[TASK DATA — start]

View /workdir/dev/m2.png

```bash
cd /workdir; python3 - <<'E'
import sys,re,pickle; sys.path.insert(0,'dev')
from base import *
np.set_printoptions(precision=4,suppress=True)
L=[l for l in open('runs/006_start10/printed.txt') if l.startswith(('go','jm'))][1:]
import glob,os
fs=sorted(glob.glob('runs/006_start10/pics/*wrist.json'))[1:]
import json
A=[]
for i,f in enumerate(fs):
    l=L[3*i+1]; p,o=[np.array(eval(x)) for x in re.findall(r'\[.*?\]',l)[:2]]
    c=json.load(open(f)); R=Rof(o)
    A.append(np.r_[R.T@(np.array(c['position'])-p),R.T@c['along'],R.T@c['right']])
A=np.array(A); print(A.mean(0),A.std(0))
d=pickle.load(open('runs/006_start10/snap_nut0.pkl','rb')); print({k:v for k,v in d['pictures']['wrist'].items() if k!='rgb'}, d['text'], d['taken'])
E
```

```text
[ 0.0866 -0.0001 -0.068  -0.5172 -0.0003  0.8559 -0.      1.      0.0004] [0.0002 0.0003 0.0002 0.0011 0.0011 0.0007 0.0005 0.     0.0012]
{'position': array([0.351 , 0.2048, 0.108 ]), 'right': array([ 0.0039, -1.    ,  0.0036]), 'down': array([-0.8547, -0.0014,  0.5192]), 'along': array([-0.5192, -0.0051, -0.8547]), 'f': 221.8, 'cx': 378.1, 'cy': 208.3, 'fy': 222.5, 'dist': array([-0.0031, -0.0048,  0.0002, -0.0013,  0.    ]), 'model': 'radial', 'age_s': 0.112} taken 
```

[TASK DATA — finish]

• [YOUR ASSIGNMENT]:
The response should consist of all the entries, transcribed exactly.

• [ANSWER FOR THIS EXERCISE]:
View /workdir/dev/m2.png

```bash
cd /workdir; python3 - <<'E'
import sys,re,pickle; sys.path.insert(0,'dev')
from base import *
np.set_printoptions(precision=4,suppress=True)
L=[l for l in open('runs/006_start10/printed.txt') if l.startswith(('go','jm'))][1:]
import glob,os
fs=sorted(glob.glob('runs/006_start10/pics/*wrist.json'))[1:]
import json
A=[]
for i,f in enumerate(fs):
    l=L[3*i+1]; p,o=[np.array(eval(x)) for x in re.findall(r'\[.*?\]',l)[:2]]
    c=json.load(open(f)); R=Rof(o)
    A.append(np.r_[R.T@(np.array(c['position'])-p),R.T@c['along'],R.T@c['right']])
A=np.array(A); print(A.mean(0),A.std(0))
d=pickle.load(open('runs/006_start10/snap_nut0.pkl','rb')); print({k:v for k,v in d['pictures']['wrist'].items() if k!='rgb'}, d['text'], d['taken'])
E
```

```text
[ 0.0866 -0.0001 -0.068  -0.5172 -0.0003  0.8559 -0.      1.      0.0004] [0.0002 0.0003 0.0002 0.0011 0.0011 0.0007 0.0005 0.     0.0012]
{'position': array([0.351 , 0.2048, 0.108 ]), 'right': array([ 0.0039, -1.    ,  0.0036]), 'down': array([-0.8547, -0.0014,  0.5192]), 'along': array([-0.5192, -0.0051, -0.8547]), 'f': 221.8, 'cx': 378.1, 'cy': 208.3, 'fy': 222.5, 'dist': array([-0.0031, -0.0048,  0.0002, -0.0013,  0.    ]), 'model': 'radial', 'age_s': 0.112} taken 
```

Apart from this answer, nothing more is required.